Here are the 10 coolest DevOps tools of 2021 so far.

For more of the biggest startups, products and news stories of 2021 so far, click here .

CircleCI

CircleCI (CI as in “continuous integration,” a DevOps practice of merging code changes regularly into a central repository before running automated builds and tests) offers a platform to save developers time and resources with a customizable fleet of CI and continuous delivery (CD) machines, in the cloud or self-hosted.

In May, San Francisco-based CircleCI announced the close of a $100 million Series F round of financing, bringing the total to $315.5 million since 2011. On the same day, CircleCI announced the acquisition of Dutch release orchestration platform Vamp.

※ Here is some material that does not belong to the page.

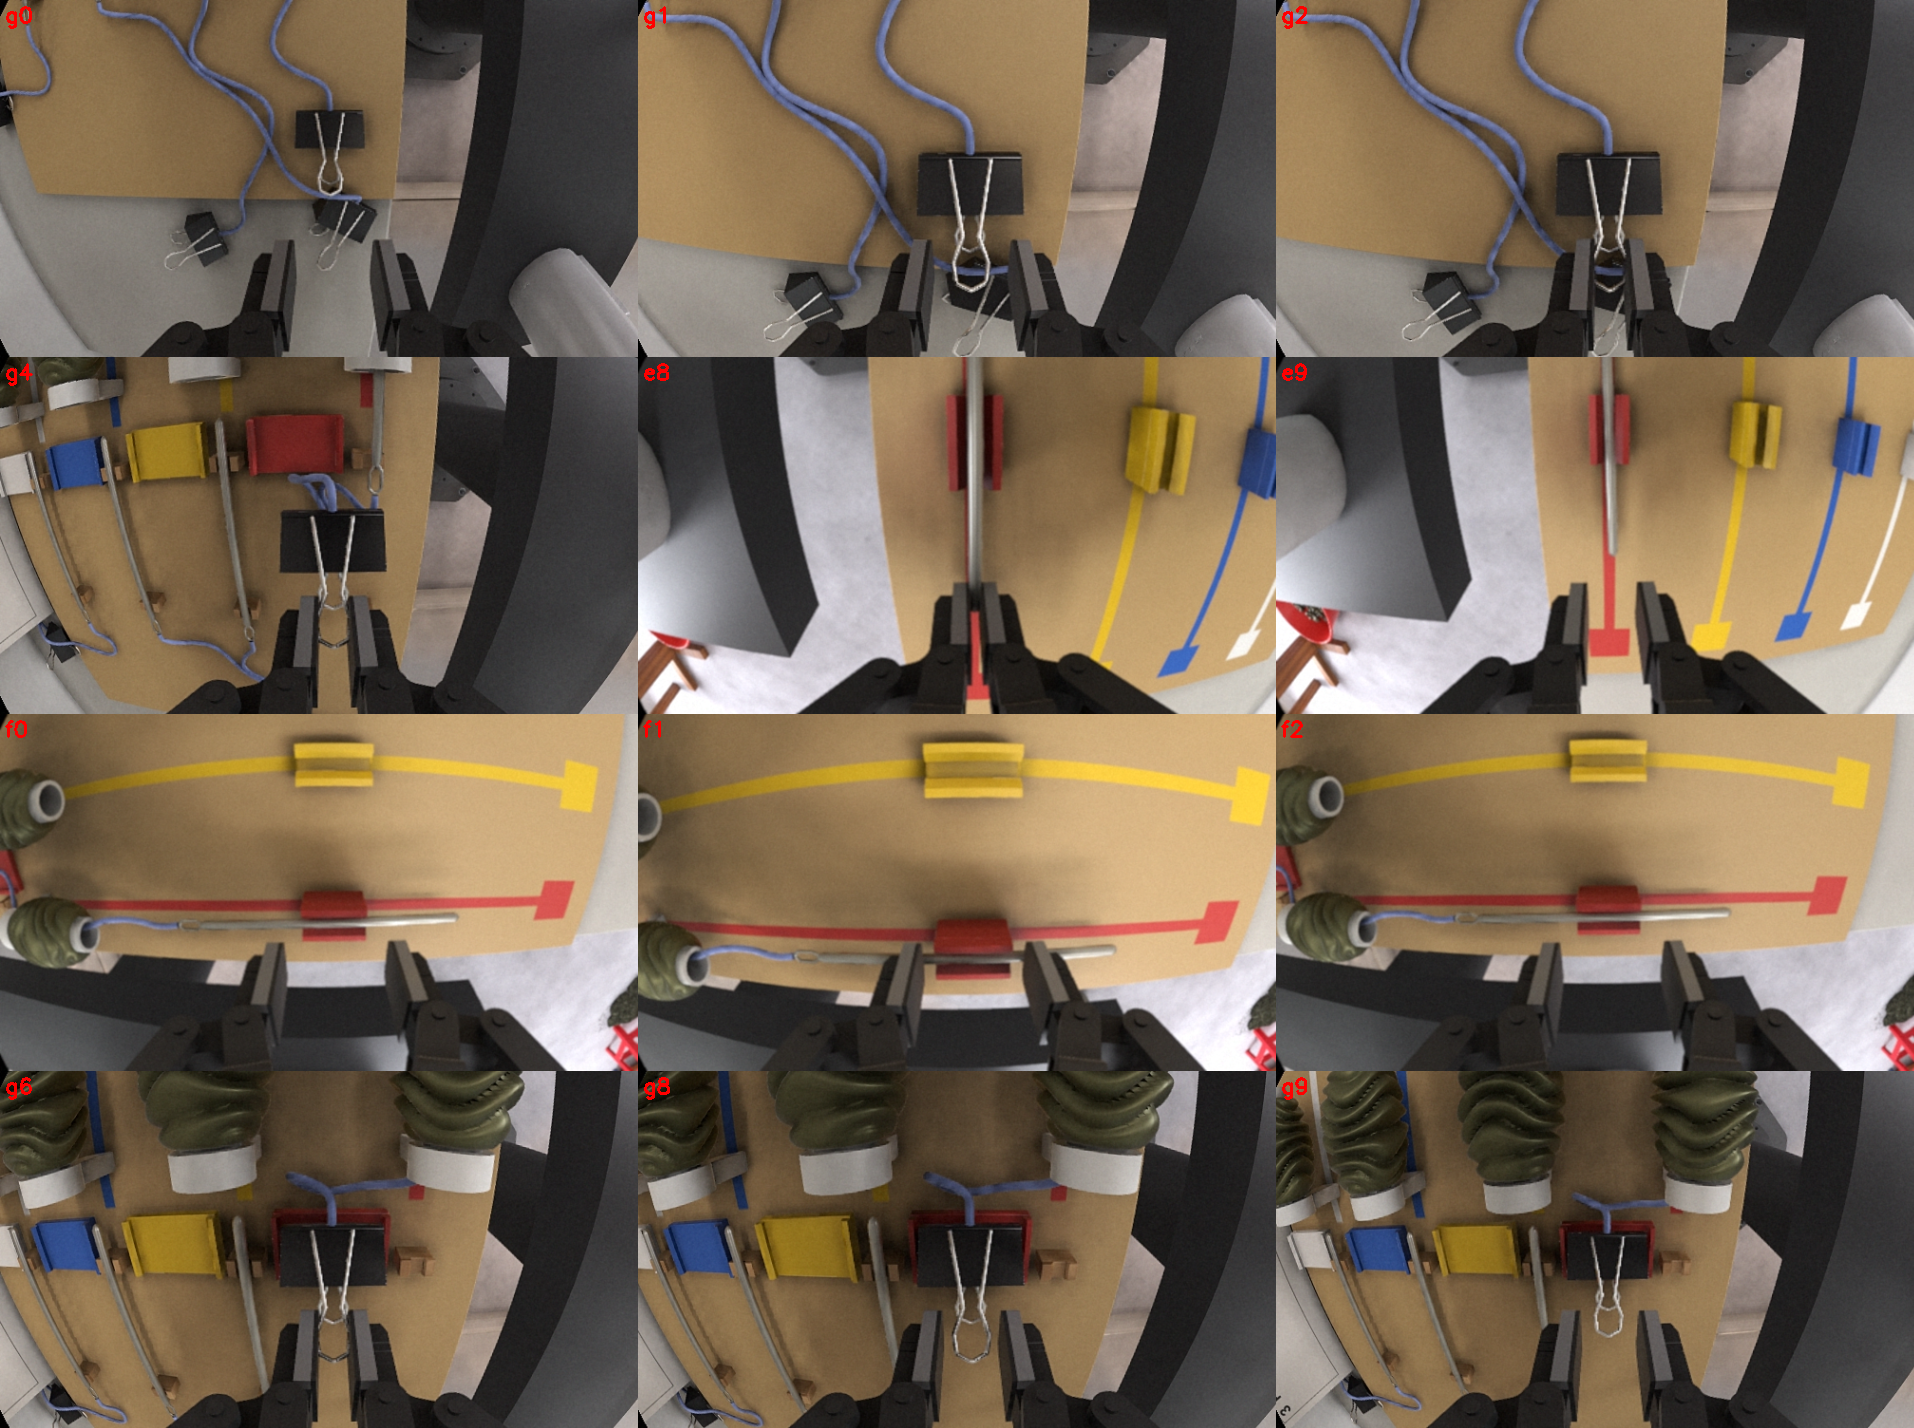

In March, CircleCI announced a preview of new capabilities thanks to a new Arm compute build fleet running on AWS Graviton2. The news allows developers to build and run Arm-based applications with almost no spin-up time, the company announced at the time.

A month earlier, CircleCI introduced new platform updates to increase control, protection and privacy for users. The company added the ability for developers to create private “orbs” to help automate repeated processes with reusable packages of YAML configuration and share configuration within an organization.

CloudBolt’s OneFuse

This North Bethesda, Md.-based startup offers a tool for DevOps practitioners to speed up time-to-provision, automate continuous integration and continuous deployment pipelines and provide continuous testing and visibility to provisioned infrastructure environments.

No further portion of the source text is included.